Despite their apparent similarities, Brazilian researchers said Bolsonaro supporters are careful not to draw too many comparisons to Jan. 6 in the US, as it could trigger an arrest for inciting anti-democracy acts, a crime in Brazil. When Jan. 6 is referenced, as was the case in a handful of posts this week, the remarks appear scrambled, said Viktor Chagas, a professor at Fluminense Federal University in Rio de Janeiro state who researches far-right online movements.
Still, Chagas said Sunday’s riot was “a clear attempt to mimic the invasion of the US Capitol as a reproduction of Trumpist movements and a symbolic signal of the strength and transnational connections of the global far-right.”
Chagas pointed out that January 9 was an important nationalist symbol in Brazil, when the country’s first ruler, Emperor Dom Pedro I, declared that he would not return to Portugal, popularly known as “I will stay”. day is known.
“It’s as if Bolsonarists are equating Bolsonaro with D. Pedro I and implying that the previous government will remain in place,” he said.
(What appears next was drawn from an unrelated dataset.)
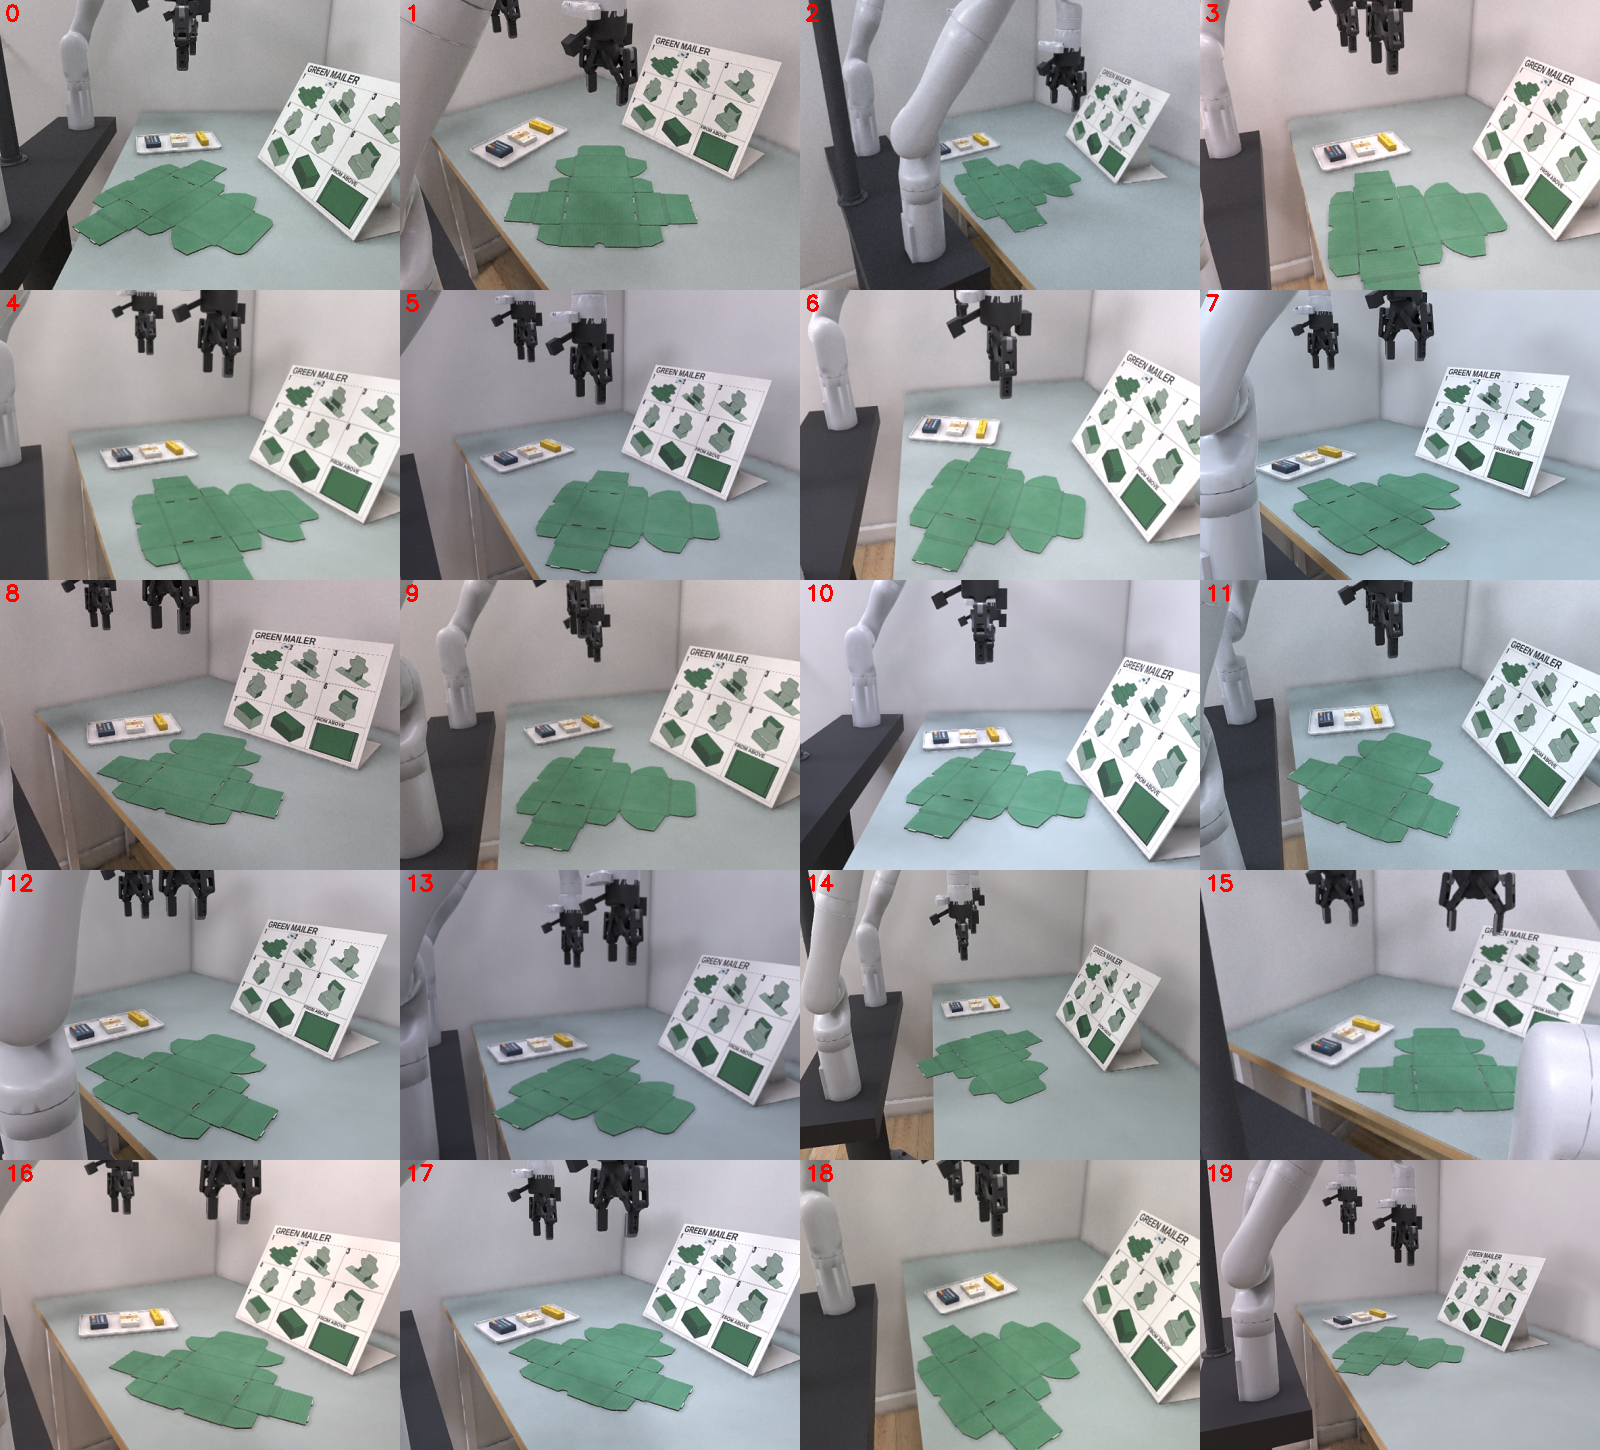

Some posts also referenced “I will stay day,” indicating the demonstrations were likely to continue into Monday. he added.
In a tweet on Sunday, Bolsonaro — a prolific social media user who has been relatively quiet since his election defeat — denounced the attacks: “Peaceful demonstrations are part of democracy by law,” he tweeted hours after the attack began However, invasions of public buildings such as those taking place today, as well as those practiced by the left in 2013 and 2017, were outside the law.”
Brazilian researchers said a counter-narrative was circulating among Bolsonaro supporters as early as Sunday, accusing the Lula government and people from Lula’s party of infiltrating peaceful, democratic demonstrations to incite the country against Bolsonaro supporters. The counter-narrative also echoed the Jan. 6 riot, in which many Trump supporters blamed left-wing activists for the violence.
Sunday’s chaos was “a disaster,” said Paulo Figueiredo Filho, a host for right-wing broadcaster Jovem Pan, who lives in Florida and whose social media accounts were terminated by Moraes. “It’s Moraes’ wet dream.”